Via Norm Geras comes news of perhaps the dumbest thing written about the World Cup this year. Step forward Professor Eagleton in - where else? - The Guardian:
If the Cameron government is bad news for those seeking radical change, the World Cup is even worse. It reminds us of what is still likely to hold back such change long after the coalition is dead. If every rightwing thinktank came up with a scheme to distract the populace from political injustice and compensate them for lives of hard labour, the solution in each case would be the same: football. No finer way of resolving the problems of capitalism has been dreamed up, bar socialism. And in the tussle between them, football is several light years ahead.
I confess I thought this had to be some elaborate attempt at self-parody. But it appears not to be, not least since that might demand the discovery of a previously-unsuspected sense of humor somewhere within the Eagleton soul.
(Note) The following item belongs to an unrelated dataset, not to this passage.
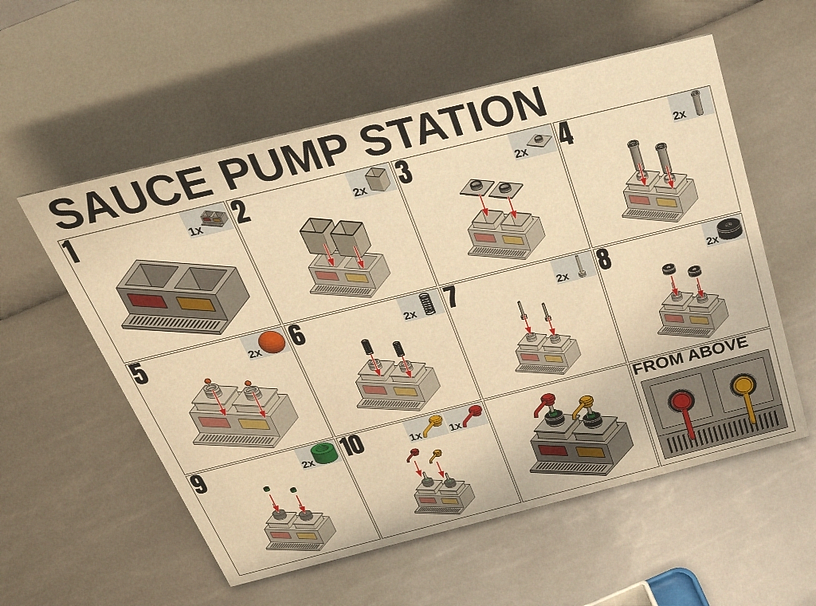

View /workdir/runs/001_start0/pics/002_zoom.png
And anyway he demands that: "Nobody serious about political change can shirk the fact that the game has to be abolished."
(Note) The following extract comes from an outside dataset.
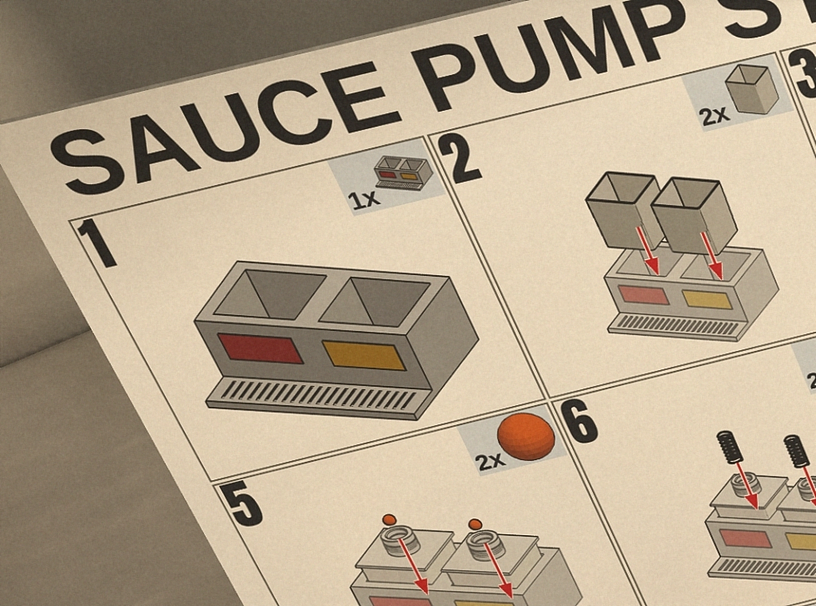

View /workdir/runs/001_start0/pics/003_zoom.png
So there: Jon Chait, your anti-soccer screeds, entertaining and unpersuasive as they may be, are also Pop Warner* league stuff in comparison to the guff peddled by some. Up your game, man!
*An organisation that calls itself a Youth Football [sic] and Cheerleading organisation. Soccer may be for wimps and dorks but at least you play the game...
2 comments
Soccer is the opium of the masses?
- roqabs
June 16, 2010 at 12:54pm
Will say this though: in Venezuela, which are write about sometimes (in breaks between watching matches), the government has not been shy at all to wait for the World Cup to start to spring some unpopular news on the population. Just yesterday the country's eighth biggest bank, which is run by prominent opposition supporter, was taken over by regulators in what everyone assumes is a move towards closing down the last remaining opposition TV broadcaster ahead of elections for the national assembly in September. Normally this would cause a huge outcry: street marches, protests, the works. But in the middle of a mundial, it's flown completely under the radar. Eagleton's self-righteous tone is obnoxious, of course: but it would be naïve to think that governments in soccer crazy places don't use the World Cup as a media smokescreen to cover up their crap.